谢景迟愣在原地,一时间连如何呼吸都忘记了。
狭小的空间里,秦深把他的震惊和慌乱看在眼里,连一丝一毫都没有遗漏,“谢景迟,你依赖我喜欢我,完全是因为我是那个情况下我是唯一一个能对你好的人,我想要装成一个好人,回应你的这份喜欢,可归根结底,我从来不是一个健全的人,我越是触碰你,那种畸形的渴望就越发强烈。”
秦深伸出手,想要抚摸他眼底那块柔软的肌肤,手悬在半空,还是硬生生地止住了。
“你应该被合适的人爱护着长大,可我光是和自己扭曲的阴暗面作斗争就已经筋疲力尽。”眉宇间的暴戾和阴郁如笔墨遇水一般褪去,他又变回了谢景迟熟悉的那个人,“我很认真地想对你好,最后却还是伤害了你,对不起。
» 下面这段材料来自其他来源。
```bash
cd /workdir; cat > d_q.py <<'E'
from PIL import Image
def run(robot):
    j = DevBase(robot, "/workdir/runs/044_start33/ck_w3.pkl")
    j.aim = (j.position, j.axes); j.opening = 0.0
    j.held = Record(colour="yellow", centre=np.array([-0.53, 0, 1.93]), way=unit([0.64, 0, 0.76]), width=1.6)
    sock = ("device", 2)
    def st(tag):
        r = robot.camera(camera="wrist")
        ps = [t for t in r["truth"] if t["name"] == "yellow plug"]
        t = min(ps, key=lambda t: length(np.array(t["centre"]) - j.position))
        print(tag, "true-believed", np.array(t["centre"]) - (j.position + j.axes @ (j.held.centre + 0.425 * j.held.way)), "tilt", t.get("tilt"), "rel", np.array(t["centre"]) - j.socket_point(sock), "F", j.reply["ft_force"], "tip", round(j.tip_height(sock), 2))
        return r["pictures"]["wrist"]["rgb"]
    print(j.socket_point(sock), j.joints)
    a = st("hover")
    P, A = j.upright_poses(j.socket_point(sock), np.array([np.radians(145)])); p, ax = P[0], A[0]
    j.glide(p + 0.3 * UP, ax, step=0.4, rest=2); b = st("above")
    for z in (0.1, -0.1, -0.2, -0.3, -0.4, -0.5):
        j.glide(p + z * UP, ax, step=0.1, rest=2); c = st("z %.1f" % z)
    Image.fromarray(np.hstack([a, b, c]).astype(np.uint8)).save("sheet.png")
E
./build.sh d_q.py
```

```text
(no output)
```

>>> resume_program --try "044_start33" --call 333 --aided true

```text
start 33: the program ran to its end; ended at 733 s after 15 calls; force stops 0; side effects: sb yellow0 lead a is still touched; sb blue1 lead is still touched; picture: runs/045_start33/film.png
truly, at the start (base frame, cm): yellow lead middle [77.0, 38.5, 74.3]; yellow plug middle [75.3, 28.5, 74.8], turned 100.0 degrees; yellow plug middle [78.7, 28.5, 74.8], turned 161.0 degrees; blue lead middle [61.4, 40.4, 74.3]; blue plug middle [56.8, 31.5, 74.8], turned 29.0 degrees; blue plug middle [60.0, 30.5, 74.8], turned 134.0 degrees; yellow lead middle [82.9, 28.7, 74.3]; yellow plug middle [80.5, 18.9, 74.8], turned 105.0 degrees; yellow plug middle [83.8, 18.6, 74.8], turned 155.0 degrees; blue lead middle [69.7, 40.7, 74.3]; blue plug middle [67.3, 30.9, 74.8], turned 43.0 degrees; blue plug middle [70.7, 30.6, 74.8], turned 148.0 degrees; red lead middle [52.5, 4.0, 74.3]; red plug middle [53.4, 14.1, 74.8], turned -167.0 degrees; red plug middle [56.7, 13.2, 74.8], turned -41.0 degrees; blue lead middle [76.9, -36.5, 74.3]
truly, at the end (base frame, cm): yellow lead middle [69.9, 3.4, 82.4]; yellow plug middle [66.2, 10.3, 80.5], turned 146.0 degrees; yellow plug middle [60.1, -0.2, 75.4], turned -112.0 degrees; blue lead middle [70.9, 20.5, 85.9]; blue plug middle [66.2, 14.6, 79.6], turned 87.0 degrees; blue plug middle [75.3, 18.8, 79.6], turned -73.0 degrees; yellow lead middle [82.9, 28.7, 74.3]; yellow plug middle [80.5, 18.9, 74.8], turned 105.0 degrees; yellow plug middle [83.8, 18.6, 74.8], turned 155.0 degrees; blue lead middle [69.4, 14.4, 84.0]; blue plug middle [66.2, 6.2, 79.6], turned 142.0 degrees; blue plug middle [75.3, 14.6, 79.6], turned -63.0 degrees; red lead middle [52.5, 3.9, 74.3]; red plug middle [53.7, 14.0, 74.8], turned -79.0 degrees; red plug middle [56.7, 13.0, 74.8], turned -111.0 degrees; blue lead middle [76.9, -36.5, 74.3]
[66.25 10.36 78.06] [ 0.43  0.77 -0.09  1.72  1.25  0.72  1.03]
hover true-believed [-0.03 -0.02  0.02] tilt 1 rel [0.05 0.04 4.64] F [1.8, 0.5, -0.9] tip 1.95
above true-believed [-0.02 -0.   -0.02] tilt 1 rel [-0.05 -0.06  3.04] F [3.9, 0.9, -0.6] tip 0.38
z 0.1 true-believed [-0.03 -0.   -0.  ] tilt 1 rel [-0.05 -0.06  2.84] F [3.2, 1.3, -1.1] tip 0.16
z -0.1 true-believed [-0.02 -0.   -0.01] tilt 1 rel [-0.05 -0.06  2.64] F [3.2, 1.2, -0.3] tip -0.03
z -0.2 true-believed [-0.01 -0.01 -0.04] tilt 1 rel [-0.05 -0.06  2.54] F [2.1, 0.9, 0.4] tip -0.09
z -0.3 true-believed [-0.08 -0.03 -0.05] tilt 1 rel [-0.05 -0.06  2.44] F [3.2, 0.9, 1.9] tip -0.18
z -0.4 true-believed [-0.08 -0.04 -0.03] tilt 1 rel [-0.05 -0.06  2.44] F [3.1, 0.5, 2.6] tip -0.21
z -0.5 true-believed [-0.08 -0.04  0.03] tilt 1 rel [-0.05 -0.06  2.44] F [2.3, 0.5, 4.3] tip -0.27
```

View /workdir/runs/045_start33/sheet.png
”
烟草色的灯光如同柔软的水波,悄无声息地向四处蔓延,秦深半闭上眼睛,长长的睫毛投下灰色的阴影。
在他的神情中有愧疚,也有认命以后的无可奈何,“如果你决定起诉我,我会老老实实地认罪,我不会逃避自己应受的惩罚……”
“你对别的人有这样的渴望吗?”谢景迟冷漠地打断了他。
起诉也好道歉也罢,别的事情他都不关心,他想知道的只有这个。
秦深那张面上有难以掩饰的惊讶,“没有,只有你。可能听起来像是在为自己开脱,但我曾经真的认为我可以为了你控制住自己……”
谢景迟面无表情地看着秦深,而秦深同样安静地回望。
他在等,等谢景迟宣判他的死刑——他罪无可赦,早已不奢求回得到任何形式的谅解。
时间静悄悄地流逝,大约过了一万年那么漫长,谢景迟慢慢地呼出肺里的浊气。
他做了一个可能没有那么艰难的决定。
“你想对我做的就是这种事情吗?”
谢景迟把手放到胸口,一颗颗解开纽扣。
之前秦深没能做下去的事情,他代替他完成了。
首先是西装,再是马甲,最后是领带和衬衣。
谢景迟有一副很漂亮很容易勾起Alpha施虐欲的躯体,这一点没有人比秦深更清楚。
当衬衣的纽扣全部解开,谢景迟的上半身完全的、不加任何遮挡地暴露在了秦深的视野里。
精致的锁骨,平坦的胸脯,和没有一丝赘肉的小腹。因为第二性别是Omega,即使没有生育过,浅粉色的乳晕也微微鼓起。
“你是说,想把我关起来,重新标记我,让我做属于你一个人的东西,是吗?”
秦深错开视线,“别乱来。”他的呼吸愈发粗重。
“什么叫乱来?”谢景迟猫一样轻巧地靠近了他。